Живое прошедшее - [27]

Шрифт
Интервал

Заработал я в Сибири за несколько летних месяцев тяжелого труда в пересчете на сегодняшние деньги примерно 10 000 рублей. Этого хватило на неплохие зимние ботинки и мелочи.

В начале сентября я с жесткой красивой рыжей бородой вернулся в Ленинград и с большой радостью приступил к занятиям в университете.

На третьем курсе началась специализация, я пошел в группу биофизиков. Заведовал кафедрой академик Александр Николаевич Теренин, среди преподавателей были крупные ученые и интересные люди. Биофизику нам читал профессор Михаил Владимирович Волькенштейн. На лекции он специально приезжал из Москвы. В начале лекции он довольно долго прочищал и раскуривал трубку, но подождать стоило – слушать его было интересно. Часть лекций у нас шла на биологическом факультете. Генетику читал профессор Лобашёв. Это был представитель не так давно разгромленной когорты генетиков, и мы понимали его горечь по этому поводу. Такого рода чувства, преданность делу интеллигентность можно ощутить только при личном контакте с преподавателем. Интернет и другие технические новшества здесь, думаю, бессильны. Сейчас генетика или биофизика мне практически не нужны, но эмоции и отношение этих людей к работе и жизни помнятся. В этом и есть, наверное, важная часть образования (не обучения, не тренинга, а именно образования!), то есть того, что дает людям мотивацию к действиям.

С началом специализации на кафедрах мы приступали к курсовым. Главным здесь было общение и совместная работа с научными сотрудниками кафедр. Работали много. Обычный день сотрудника начинался около десяти утра и заканчивался в восемь вечера. Это не считая подготовки к завтрашней лекции или написания статьи, что делалось вечером дома или в выходные. Молодежь занималась еще больше. Курсовая работа, не говоря уже о дипломной, должна была иметь смысл и хотя бы крупицу новизны. А такие крупицы добывались с трудом. Обсуждение результатов было строгим и очень заинтересованным. Даже требования к стилю текста были не ниже, чем к литературному произведению. Во время отдыха, за обедом или кофе с удовольствием продолжали общаться на профессиональные темы. Защиту диссертаций отмечали на дружных банкетах. Был в ходу анекдот о научном сотруднике, который долгое время не мог собраться защитить диссертацию. Этот человек перестал ходить на банкеты, а стал ходить только на поминки – там его никто не спрашивал: «А когда же ты?»

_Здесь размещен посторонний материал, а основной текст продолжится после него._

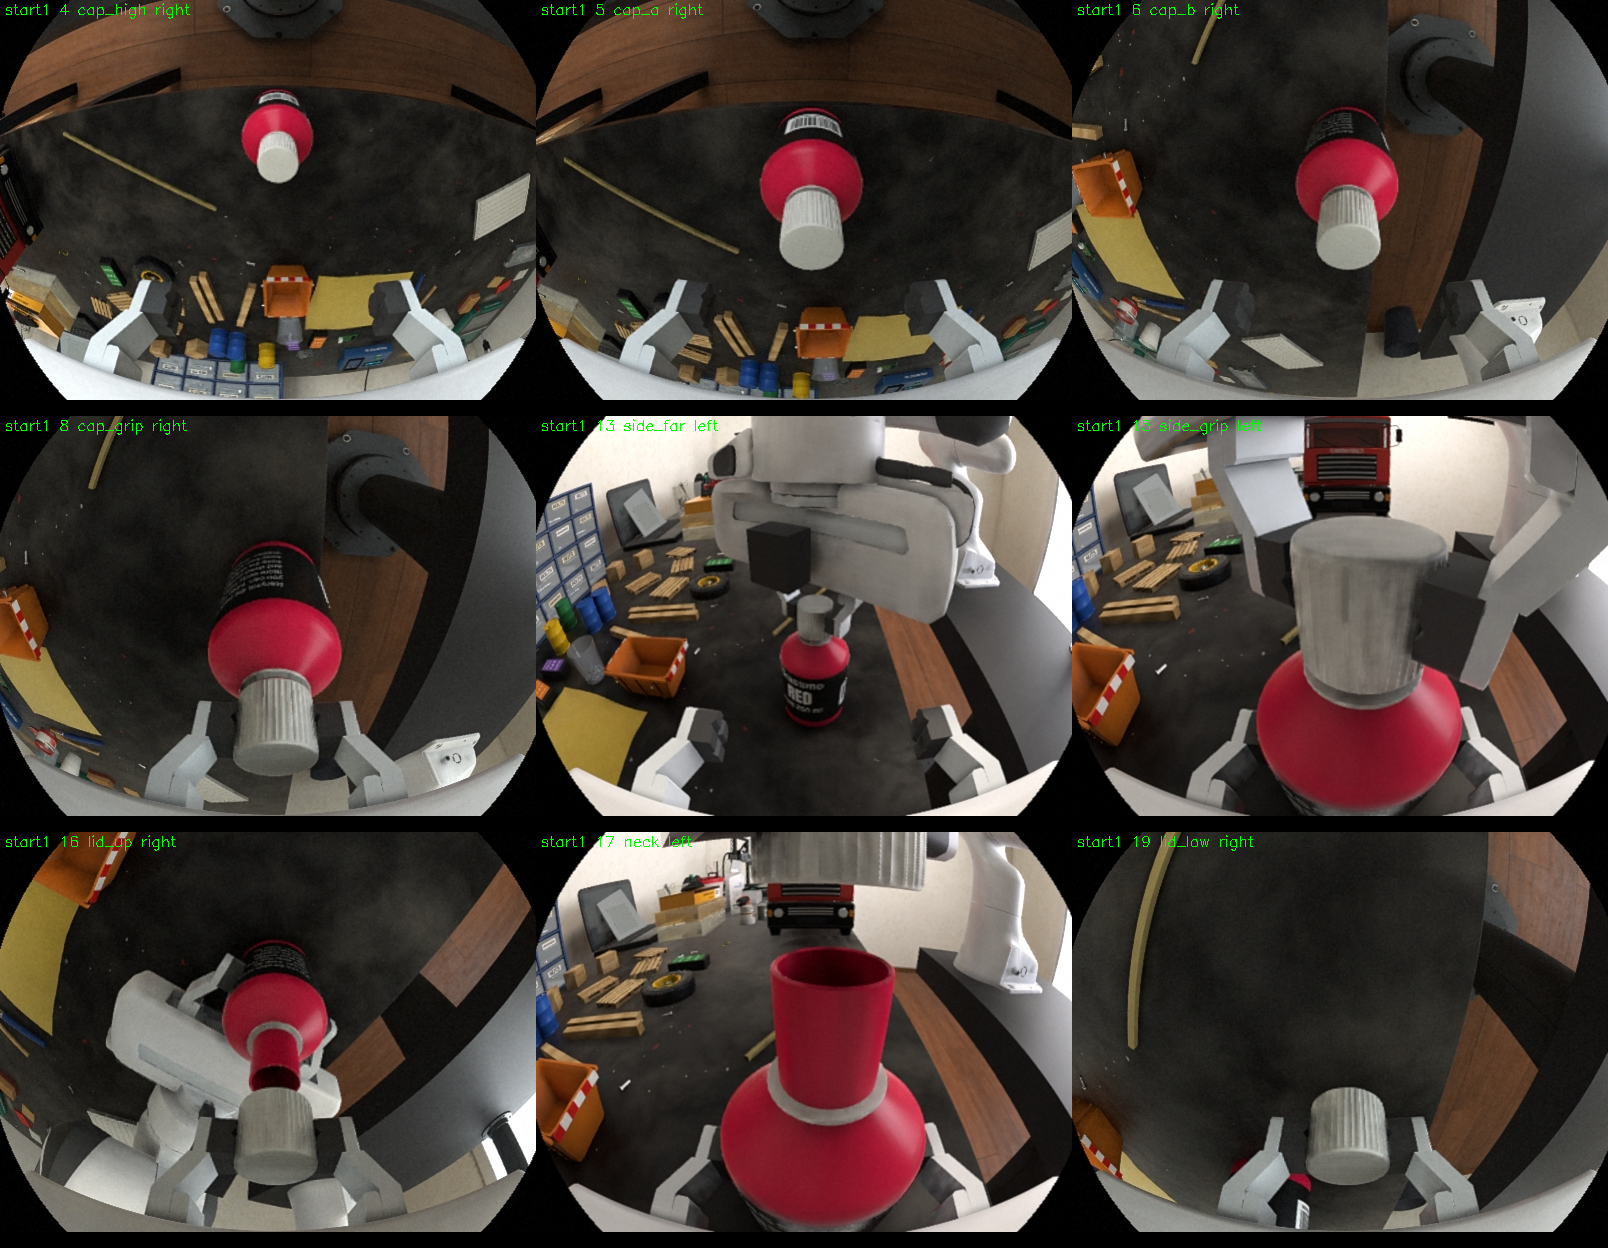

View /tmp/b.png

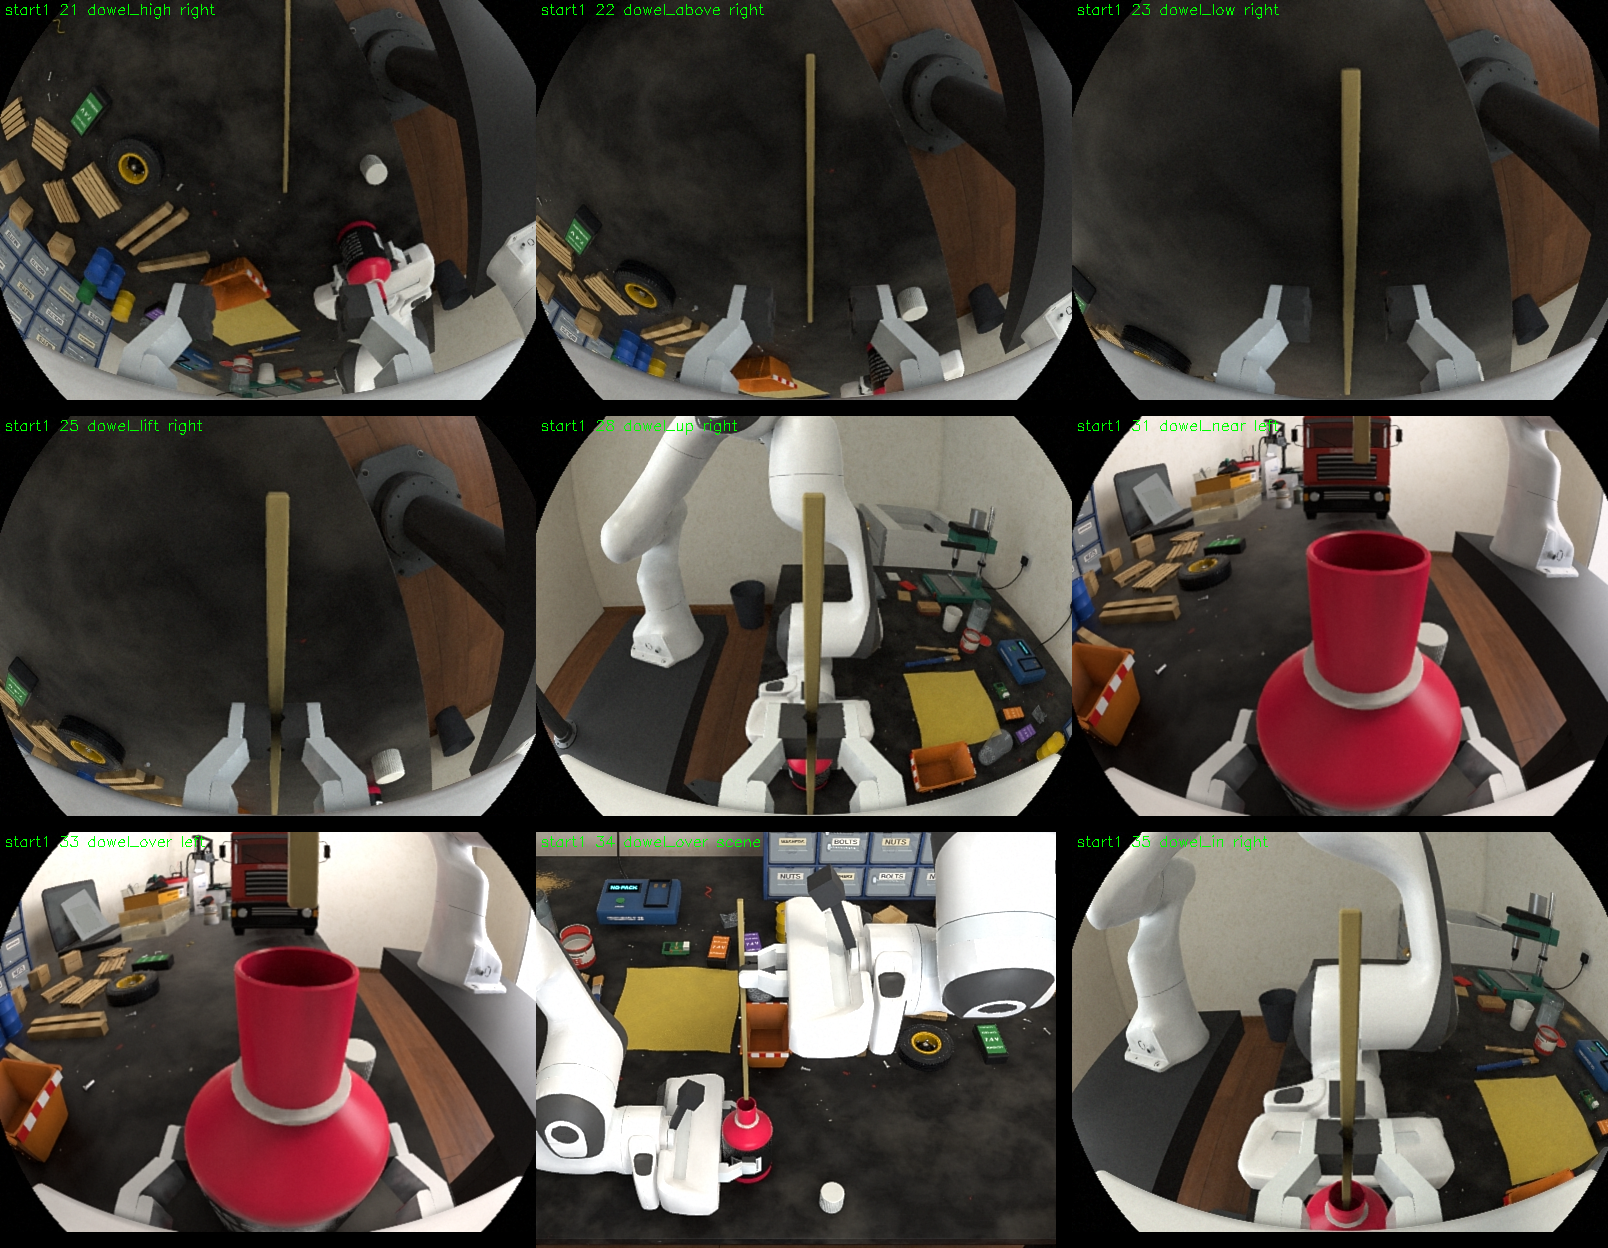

Случались, конечно, и ссоры, и интриги, но в этой среде не было серости. На своем уровне – студента, аспиранта, а потом младшего научного сотрудника – я с интригами практически не встречался. Научные сотрудники были из породы умных, рукастых и работящих людей. Существовала целая система подбора таких кадров. Начиналось с поиска способных школьников. Их отбирали по всему Северо-Западу – от Калининграда до Коми. Я сам старшекурсником и аспирантом был в составе отборочных групп в Таллине и в Ухте. В Таллин я пригласил с собой маму. Она была счастлива. Когда я был занят, она гуляла по городу одна, что ей было привычно, а вторую половину дня мы проводили вместе. Работа доставляла радость, потому что у местных учителей мы пользовались большим уважением, а школьники, с которыми мы общались, были действительно одаренными. Часто это были победители региональных олимпиад, среди которых мы проводили окончательный отбор. Встречались ребята и из сельских школ, где и учителя по физике часто не было. Поэтому при отборе мы ориентировались не столько на знания, сколько на способности. Отобранные продолжали учебу в Ленинграде, в 45-й школе-интернате. Школа хорошо готовила кадры для естественно-научных факультетов Университета. На младших курсах выпускники интерната резко выделялись своими знаниями и подготовкой. Правда, к последним курсам это отличие часто сглаживалось.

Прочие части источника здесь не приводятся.